About Health Diagnostics
The diseases that comes to human body usually just becomes a scary ghost for every people. Every people just want to stay healthy, and they have to struggle and arrange their life to keep healthy and stay away from any diseases.
When people get sick even tired, they usually go to a doctor or hospital to check their status of health. Usually, the doctor give some diagnostics to knowing the disease that the patient suffer. It is sounds so easy, but did you know that there are some rare genetic diseases that very hard to diagnose? The latest diagnostics takes months, even years to know the diseases that comes up with title rare genetic diseases. Of course, this is becomes a big problem for people who scared with those diseases.
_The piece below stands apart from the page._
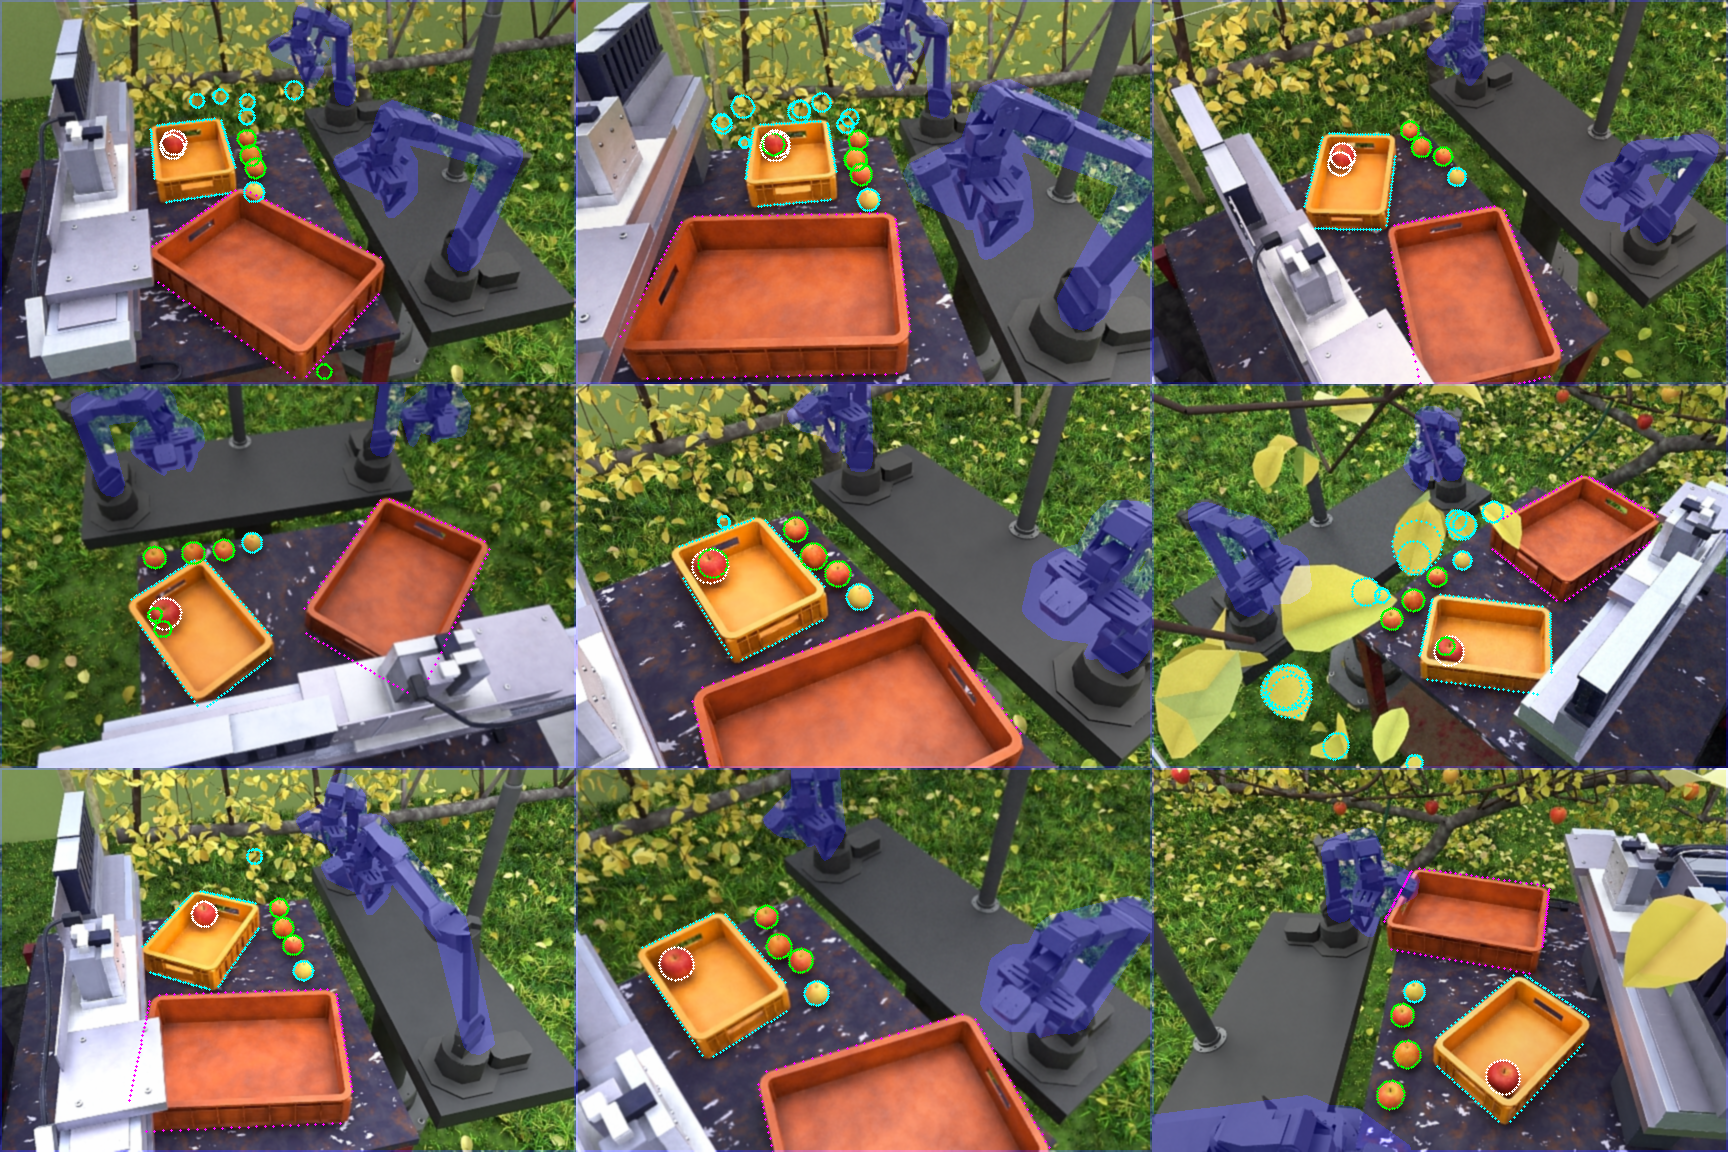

Nowadays, many researchers from the University of Washington found the way to speed up the process, so it will not takes months or years again to the lastest diagnostics. The researchers team suggested to examine the 2% of the whole portions of the disease. And it means, about examining the exome, or the portion of the genome containing our 20.000 to 25.000 protein coding genes. But, it not means that the latest diagnostics will going perfectly. It may contains of errors that called as Miller Syndrome. It also needs to prove the theory by locating in the exome the gene for that rare diseases. By this facts, it means that the researchers and scientists still need to find the other rare genetic mutation quickly and cheaper than before.